Fue, sin lugar a duda, un viaje precioso. Estar juntos como decía Bukowski, lo resolvía casi todo. Era viajar en el coche ladeando el mar, siempre a la derecha, enmarcando la guantera, perfumando la memoria. Era un viaje de vuelta. Me sentí, por primera vez de verdad, agradecida por todas las oportunidades perdidas. No fue breve. No hubo prisa. Fue caminar contando los pasos, de forma sencilla, sin esperar llegar a ninguna parte porque aunque fuese volver a un hogar, el hogar eramos nosotros. Supongo que X. dejó que me posara en su rama lo preciso y después me echó, como todo pájaro, para enseñarme que debía continuar mi vuelo. A diferencia, esa vez fui yo que marqué un motivo para poder volver cuando migrase. Volver a él, a mi Bécquer, siempre, para reencontrar lo esencial.

Hay días en los que vuelvo a casa retorzándome y maldeciendo el tiempo. Aunque X. me demostrara lo importante que es el ahora, era una fetichista del pasado. Las pérdidas no eran irrevocables, pero eran capítulos sellados, banalizados hasta la saciedad, hoy indiferentes a la crítica, olvidados en la última estantería. Mi adicción, mi falta de auto control, mi saco de interrogantes y la insaciante sed de buscar quien he sido. Entraba en la perdida batalla contra el paraíso perdido y la brillante realidad. Había un puente hundido. Una laguna profunda. Todos los recuerdos felices se me restringían, encristalándose en la faz mental. Lloré de rabia cuando al bajar del bus pude rescatarlos, como una bocanada de aire gélido paralizando mis órganos. Entonces el tiempo traicionero se detuvo en el momento que tanto aterraba y esperaba a la vez. Fue en la soledad que se restableció mi cosmogonía, que se juntaron los dioses ejecutivos que yo misma contraté en una mesa redonda, con el cigarrillo en la mano, mientras yo apenas podía atender lo que estaban diciendo: iban a vender mi alma al olvido, me habían despachado del pasado y dado tres miseras cajas para recoger lo que pudiese. Sigue adelante, decían mientras rellenaban otra copa de Borboun. Así era la vida.

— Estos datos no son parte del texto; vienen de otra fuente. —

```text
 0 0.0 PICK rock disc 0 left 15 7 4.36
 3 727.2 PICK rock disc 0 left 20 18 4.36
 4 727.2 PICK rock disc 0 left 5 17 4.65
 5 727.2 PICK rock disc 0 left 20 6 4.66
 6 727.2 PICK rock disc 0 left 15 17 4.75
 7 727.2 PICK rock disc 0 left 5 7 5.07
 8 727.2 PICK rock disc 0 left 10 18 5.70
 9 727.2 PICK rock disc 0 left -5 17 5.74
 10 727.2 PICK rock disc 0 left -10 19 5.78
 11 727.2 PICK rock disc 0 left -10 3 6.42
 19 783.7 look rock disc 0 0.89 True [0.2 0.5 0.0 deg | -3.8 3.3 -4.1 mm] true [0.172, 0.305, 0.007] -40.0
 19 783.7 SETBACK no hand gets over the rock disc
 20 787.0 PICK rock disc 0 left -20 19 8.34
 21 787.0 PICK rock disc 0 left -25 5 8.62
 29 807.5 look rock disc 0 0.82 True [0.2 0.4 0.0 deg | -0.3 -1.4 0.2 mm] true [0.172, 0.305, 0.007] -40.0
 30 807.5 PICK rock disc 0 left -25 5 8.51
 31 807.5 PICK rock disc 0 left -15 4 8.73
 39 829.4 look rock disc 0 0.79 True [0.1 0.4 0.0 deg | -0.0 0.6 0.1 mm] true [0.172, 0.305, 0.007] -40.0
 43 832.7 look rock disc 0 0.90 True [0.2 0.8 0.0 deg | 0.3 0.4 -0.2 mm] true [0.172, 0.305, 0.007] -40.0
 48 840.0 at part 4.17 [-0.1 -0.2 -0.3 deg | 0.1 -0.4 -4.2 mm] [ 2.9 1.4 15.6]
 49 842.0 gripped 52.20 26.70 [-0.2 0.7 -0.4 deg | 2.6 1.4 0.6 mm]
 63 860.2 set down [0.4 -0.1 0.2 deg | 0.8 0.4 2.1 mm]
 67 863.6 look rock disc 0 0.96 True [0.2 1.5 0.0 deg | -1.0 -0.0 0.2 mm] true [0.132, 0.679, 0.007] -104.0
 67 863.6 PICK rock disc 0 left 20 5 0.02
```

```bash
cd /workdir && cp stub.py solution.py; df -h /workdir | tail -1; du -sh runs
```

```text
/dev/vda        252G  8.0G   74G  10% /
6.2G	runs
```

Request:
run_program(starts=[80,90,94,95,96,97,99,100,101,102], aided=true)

Ahora no me pregunto cuál fue el motivo que impulsó a la vida cruzarme con x. de esa forma. Esos datos ya no explican ni esclarecen quienes somos ahora y qué hay del residuo de nosotros. Ahora estoy lidiando con el hecho que mientras le estoy olvidando, le recuerdo intermitentemente y cuando logro creer que ya ando lejos de su radio... Pero sigue acometiéndose su visión plasmática y fantasmal para recordarme cuán anclada aún ando en este pasado pesante que habla de aquellos cuerpos que ya no poseemos.